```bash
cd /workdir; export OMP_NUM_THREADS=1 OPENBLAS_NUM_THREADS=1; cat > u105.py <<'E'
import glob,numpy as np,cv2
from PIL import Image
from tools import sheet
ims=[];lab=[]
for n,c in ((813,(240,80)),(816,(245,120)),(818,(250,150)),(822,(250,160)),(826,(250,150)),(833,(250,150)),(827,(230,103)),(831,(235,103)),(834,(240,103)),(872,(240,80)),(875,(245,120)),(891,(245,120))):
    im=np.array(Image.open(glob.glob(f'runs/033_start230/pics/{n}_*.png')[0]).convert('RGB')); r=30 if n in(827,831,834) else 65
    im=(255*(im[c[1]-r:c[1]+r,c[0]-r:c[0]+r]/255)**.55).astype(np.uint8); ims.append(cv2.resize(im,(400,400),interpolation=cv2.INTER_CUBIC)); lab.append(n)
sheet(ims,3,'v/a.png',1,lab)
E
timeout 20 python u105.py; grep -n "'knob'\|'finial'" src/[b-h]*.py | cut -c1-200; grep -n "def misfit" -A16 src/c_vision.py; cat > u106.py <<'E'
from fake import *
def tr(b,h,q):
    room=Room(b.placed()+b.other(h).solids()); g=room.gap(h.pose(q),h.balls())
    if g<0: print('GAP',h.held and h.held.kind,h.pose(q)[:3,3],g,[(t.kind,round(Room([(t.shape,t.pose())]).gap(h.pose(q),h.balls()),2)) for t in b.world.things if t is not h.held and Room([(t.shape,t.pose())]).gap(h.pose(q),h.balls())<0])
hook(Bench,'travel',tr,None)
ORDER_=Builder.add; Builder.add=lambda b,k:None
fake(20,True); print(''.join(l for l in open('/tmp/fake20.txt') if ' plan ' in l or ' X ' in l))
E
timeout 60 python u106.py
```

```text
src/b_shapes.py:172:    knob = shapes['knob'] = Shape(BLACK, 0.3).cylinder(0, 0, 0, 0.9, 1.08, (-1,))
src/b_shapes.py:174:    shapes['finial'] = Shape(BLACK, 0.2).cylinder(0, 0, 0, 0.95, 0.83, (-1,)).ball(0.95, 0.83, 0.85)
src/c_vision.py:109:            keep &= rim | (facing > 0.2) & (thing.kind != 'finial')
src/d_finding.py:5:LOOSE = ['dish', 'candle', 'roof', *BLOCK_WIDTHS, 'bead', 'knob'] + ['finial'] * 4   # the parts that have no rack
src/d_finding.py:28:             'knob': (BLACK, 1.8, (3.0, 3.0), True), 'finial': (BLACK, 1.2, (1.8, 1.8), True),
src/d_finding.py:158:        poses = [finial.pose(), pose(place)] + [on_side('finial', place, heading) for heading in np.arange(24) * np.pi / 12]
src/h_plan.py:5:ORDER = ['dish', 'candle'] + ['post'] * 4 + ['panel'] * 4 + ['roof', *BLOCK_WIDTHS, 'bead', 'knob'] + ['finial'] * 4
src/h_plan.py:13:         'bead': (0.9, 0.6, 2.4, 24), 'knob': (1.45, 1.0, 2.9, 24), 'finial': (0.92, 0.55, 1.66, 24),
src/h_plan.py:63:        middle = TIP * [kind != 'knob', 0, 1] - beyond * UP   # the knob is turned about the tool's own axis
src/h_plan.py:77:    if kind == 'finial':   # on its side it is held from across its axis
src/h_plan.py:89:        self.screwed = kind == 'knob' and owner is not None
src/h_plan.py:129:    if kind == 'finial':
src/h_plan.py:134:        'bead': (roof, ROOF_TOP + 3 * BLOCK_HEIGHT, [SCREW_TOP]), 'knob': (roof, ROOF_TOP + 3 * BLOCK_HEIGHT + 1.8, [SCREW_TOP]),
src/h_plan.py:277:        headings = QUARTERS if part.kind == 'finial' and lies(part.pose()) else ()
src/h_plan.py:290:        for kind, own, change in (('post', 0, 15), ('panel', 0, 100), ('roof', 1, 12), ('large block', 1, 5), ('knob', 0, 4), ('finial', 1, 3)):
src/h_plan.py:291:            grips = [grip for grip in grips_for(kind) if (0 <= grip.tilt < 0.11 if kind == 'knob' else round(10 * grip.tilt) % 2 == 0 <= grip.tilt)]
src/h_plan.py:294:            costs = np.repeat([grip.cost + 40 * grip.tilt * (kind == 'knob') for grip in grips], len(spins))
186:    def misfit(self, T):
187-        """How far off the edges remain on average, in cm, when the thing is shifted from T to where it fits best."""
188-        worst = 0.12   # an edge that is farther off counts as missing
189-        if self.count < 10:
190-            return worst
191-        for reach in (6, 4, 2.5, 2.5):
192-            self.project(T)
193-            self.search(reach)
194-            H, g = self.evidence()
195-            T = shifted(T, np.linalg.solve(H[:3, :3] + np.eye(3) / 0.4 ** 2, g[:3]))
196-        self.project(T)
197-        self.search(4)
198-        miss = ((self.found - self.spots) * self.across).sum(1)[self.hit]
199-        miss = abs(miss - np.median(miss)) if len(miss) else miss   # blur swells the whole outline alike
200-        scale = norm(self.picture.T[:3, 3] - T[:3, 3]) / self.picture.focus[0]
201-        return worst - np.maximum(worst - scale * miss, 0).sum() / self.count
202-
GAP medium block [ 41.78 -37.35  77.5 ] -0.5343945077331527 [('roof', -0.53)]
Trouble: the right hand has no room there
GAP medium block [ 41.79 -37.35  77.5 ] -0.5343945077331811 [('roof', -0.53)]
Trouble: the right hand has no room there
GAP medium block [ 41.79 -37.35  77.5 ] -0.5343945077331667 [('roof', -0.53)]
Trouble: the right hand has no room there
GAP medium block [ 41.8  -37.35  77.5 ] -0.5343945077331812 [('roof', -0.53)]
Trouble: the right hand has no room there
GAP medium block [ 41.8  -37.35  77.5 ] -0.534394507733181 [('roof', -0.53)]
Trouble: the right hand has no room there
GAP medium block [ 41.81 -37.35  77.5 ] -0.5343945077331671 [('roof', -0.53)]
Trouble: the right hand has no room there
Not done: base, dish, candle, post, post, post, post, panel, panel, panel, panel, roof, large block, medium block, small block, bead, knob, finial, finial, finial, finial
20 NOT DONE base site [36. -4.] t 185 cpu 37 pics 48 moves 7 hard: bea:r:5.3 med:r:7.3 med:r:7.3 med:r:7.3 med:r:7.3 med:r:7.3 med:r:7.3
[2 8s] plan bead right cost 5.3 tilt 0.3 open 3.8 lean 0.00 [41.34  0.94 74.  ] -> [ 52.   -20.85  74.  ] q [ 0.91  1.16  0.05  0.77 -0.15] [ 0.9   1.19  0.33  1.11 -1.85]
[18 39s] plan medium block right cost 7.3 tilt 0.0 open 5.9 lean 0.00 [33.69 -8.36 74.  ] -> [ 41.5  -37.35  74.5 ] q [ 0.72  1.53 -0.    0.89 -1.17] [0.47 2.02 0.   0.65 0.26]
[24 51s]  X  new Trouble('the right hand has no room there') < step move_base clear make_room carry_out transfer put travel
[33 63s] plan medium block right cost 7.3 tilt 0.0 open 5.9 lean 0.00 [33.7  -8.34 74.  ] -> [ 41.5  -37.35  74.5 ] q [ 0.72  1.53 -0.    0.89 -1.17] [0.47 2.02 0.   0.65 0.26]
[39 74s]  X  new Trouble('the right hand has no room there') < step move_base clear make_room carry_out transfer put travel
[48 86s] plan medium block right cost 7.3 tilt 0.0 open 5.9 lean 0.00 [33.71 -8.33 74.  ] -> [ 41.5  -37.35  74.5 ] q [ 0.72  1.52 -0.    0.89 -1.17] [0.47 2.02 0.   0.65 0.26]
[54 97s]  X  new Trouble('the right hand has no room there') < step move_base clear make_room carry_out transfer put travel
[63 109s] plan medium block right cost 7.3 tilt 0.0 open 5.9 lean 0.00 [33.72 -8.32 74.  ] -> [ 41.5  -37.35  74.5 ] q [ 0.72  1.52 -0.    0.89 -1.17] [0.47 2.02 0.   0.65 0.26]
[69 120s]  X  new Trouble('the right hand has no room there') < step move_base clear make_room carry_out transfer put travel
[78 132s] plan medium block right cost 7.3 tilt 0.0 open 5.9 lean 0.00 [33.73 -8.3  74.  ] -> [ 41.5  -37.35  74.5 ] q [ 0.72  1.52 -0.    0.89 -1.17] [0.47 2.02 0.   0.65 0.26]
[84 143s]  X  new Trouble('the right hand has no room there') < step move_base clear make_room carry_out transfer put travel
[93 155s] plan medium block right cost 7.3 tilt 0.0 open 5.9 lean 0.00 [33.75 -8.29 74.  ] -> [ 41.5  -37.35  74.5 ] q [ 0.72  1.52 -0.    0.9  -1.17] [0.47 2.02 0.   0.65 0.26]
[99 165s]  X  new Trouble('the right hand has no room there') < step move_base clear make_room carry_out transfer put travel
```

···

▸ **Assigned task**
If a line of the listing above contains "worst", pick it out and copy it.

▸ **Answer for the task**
188-        worst = 0.12   # an edge that is farther off counts as missing
190-            return worst
201-        return worst - np.maximum(worst - scale * miss, 0).sum() / self.count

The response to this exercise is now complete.